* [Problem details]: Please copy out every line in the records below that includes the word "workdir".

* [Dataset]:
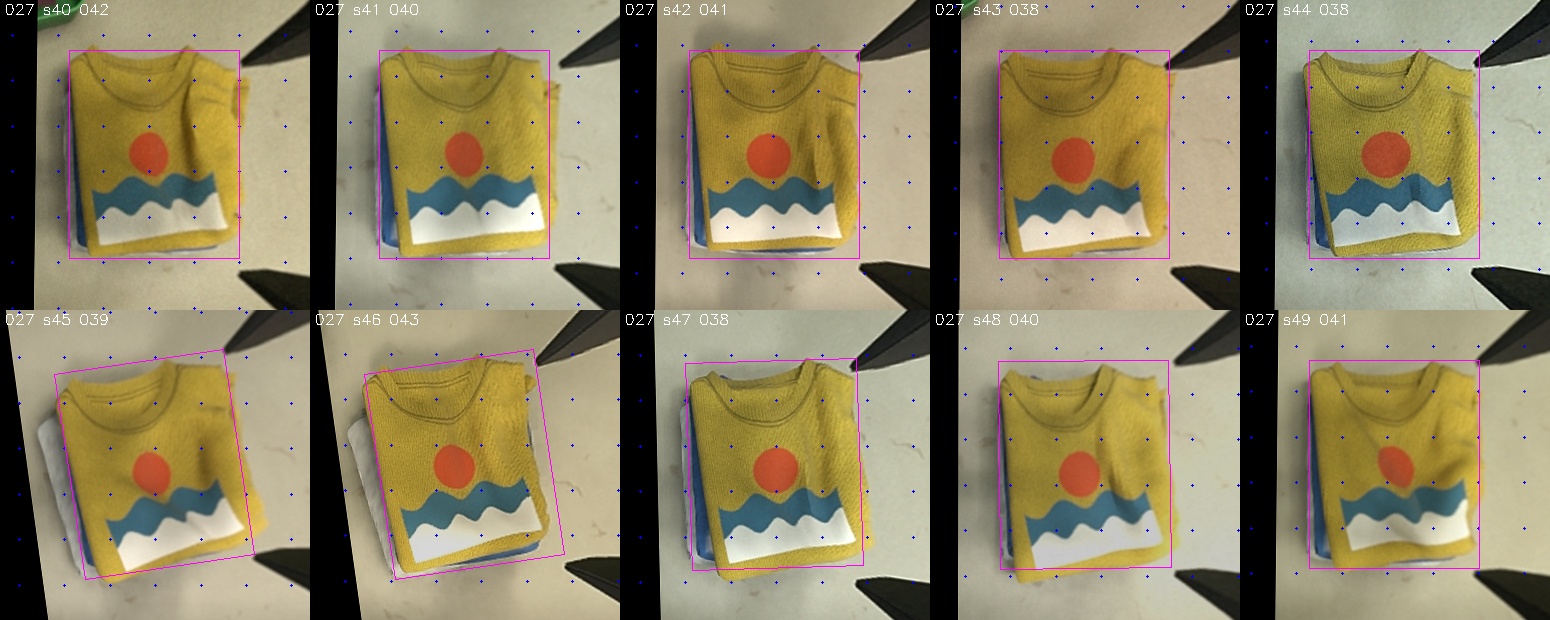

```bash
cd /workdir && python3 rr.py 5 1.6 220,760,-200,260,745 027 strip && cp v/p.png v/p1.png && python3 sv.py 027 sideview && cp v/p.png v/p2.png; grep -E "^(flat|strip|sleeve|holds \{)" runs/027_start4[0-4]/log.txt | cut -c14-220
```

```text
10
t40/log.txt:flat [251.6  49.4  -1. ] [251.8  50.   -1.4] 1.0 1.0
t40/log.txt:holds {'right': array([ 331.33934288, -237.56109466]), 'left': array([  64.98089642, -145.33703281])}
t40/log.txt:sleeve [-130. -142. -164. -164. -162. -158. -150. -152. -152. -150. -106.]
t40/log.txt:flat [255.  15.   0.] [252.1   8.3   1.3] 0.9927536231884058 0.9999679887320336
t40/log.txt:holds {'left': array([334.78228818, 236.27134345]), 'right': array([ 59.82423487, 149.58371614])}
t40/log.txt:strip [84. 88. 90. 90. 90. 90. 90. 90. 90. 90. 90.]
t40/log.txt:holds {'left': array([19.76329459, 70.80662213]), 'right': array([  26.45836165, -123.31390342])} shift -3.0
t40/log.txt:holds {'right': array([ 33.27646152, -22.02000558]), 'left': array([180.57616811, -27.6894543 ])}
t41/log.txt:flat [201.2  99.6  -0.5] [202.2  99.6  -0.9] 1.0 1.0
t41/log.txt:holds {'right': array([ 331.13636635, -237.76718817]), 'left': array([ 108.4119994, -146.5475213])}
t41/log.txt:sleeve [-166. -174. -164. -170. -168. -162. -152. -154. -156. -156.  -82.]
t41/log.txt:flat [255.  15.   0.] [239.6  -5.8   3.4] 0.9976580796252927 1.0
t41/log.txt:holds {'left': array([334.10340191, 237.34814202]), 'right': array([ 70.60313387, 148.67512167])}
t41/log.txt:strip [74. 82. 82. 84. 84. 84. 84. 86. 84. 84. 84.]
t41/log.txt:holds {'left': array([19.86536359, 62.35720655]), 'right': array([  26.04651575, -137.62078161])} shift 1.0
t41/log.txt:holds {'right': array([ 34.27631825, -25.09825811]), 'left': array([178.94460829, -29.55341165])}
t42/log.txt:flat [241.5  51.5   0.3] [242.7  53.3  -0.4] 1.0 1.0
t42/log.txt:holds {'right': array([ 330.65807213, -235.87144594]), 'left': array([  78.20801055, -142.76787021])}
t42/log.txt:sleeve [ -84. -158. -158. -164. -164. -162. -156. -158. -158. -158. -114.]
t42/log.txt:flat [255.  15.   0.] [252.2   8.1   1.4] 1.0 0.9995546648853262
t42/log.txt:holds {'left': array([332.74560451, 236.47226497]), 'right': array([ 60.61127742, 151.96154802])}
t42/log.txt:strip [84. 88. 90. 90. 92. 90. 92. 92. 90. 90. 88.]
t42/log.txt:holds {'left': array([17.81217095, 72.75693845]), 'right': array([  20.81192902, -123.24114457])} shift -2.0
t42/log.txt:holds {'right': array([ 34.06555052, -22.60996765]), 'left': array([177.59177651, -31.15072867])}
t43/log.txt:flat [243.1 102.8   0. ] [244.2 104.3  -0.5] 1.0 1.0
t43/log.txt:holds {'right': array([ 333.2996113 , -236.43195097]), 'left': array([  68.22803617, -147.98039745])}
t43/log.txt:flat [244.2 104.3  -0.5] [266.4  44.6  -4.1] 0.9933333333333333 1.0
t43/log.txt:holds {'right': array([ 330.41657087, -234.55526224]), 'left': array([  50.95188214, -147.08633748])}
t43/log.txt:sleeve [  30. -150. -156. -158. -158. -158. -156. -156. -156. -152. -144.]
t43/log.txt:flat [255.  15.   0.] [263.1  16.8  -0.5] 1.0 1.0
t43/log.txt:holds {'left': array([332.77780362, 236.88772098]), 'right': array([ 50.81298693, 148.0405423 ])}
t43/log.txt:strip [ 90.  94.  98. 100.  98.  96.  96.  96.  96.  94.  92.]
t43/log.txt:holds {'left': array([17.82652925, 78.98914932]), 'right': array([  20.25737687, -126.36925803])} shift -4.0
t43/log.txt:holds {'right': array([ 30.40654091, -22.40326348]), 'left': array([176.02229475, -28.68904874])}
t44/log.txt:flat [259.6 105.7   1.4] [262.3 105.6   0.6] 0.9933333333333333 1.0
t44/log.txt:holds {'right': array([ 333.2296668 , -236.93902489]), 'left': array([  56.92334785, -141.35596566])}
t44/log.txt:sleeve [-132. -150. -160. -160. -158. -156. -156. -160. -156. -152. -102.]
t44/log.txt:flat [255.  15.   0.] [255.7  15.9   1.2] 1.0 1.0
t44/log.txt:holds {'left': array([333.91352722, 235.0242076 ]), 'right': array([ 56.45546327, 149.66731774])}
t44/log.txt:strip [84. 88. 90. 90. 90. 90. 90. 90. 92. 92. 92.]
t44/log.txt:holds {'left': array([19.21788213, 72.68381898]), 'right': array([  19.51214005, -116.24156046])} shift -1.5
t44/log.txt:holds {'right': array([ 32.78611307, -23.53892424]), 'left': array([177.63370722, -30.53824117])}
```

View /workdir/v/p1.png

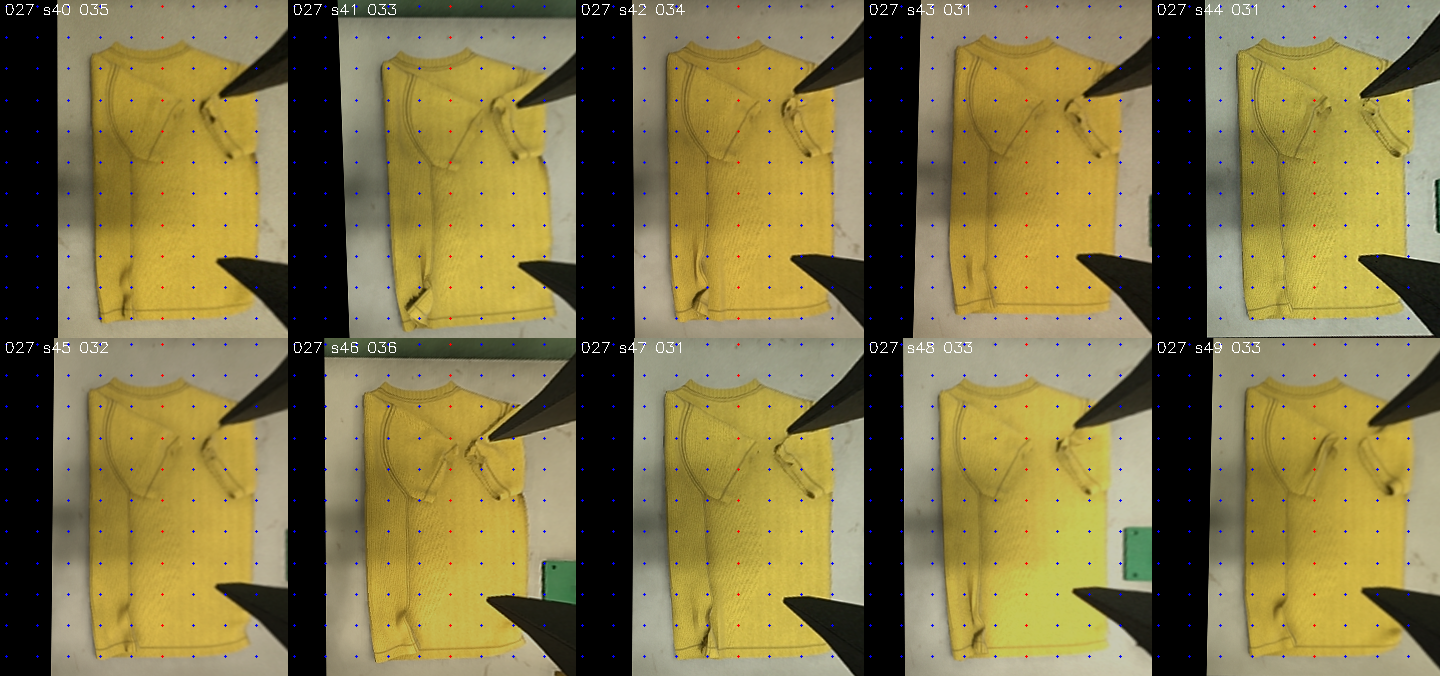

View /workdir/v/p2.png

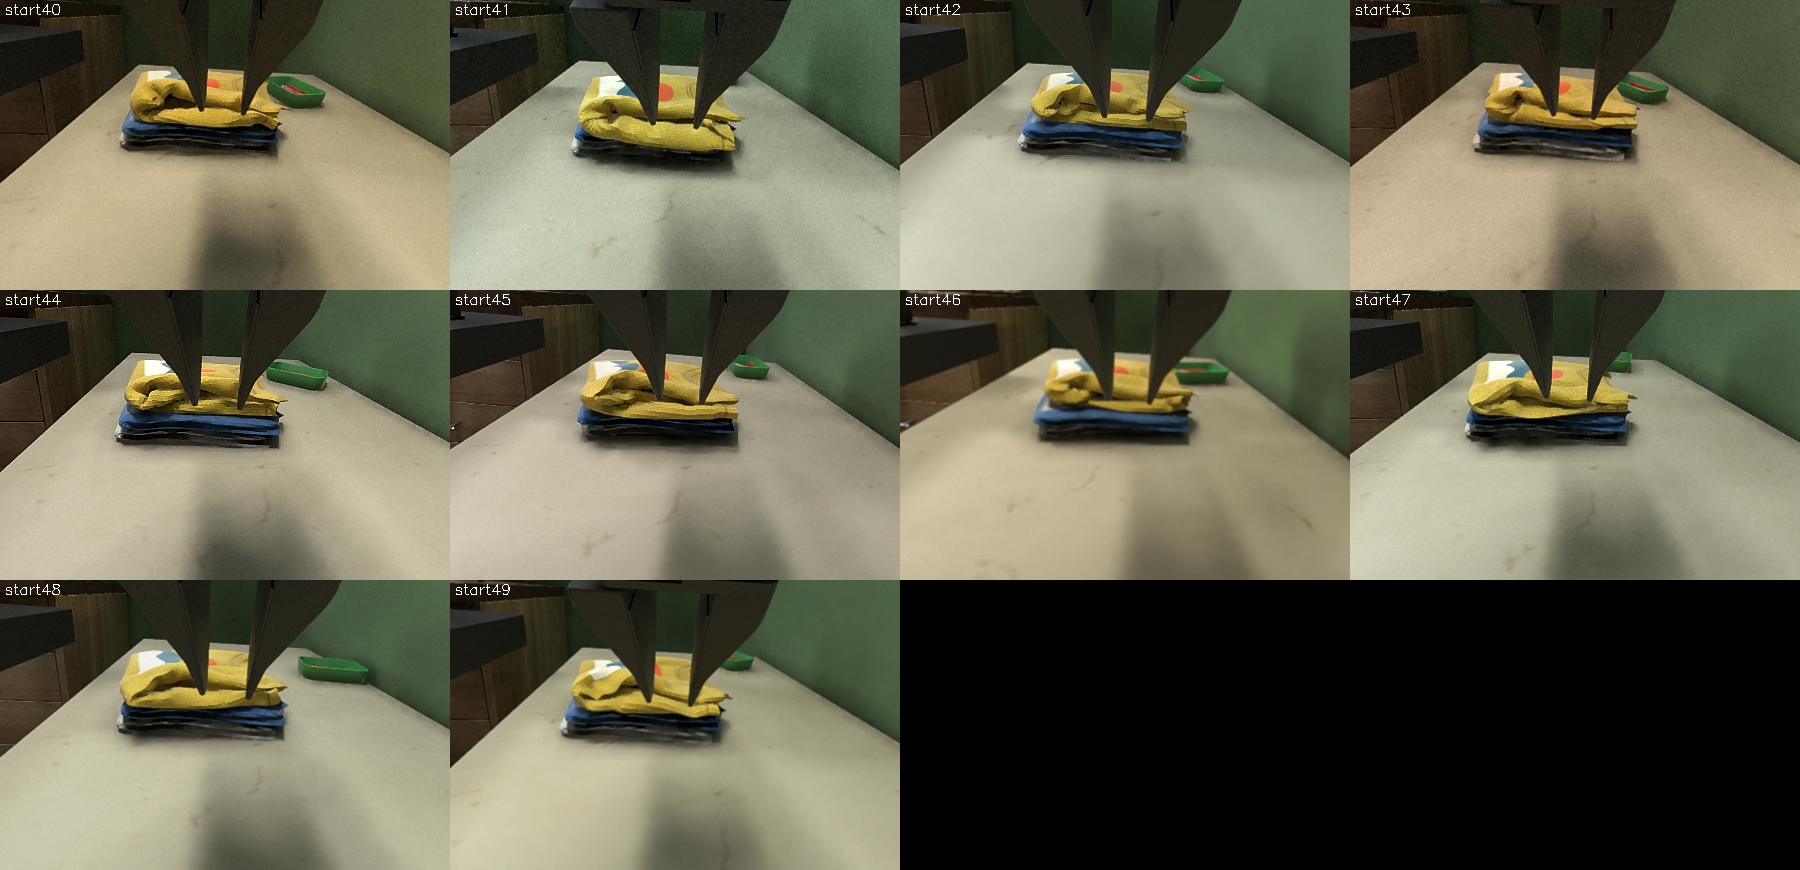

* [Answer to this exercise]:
cd /workdir && python3 rr.py 5 1.6 220,760,-200,260,745 027 strip && cp v/p.png v/p1.png && python3 sv.py 027 sideview && cp v/p.png v/p2.png; grep -E "^(flat|strip|sleeve|holds \{)" runs/027_start4[0-4]/log.txt | cut -c14-220
View /workdir/v/p1.png
View /workdir/v/p2.png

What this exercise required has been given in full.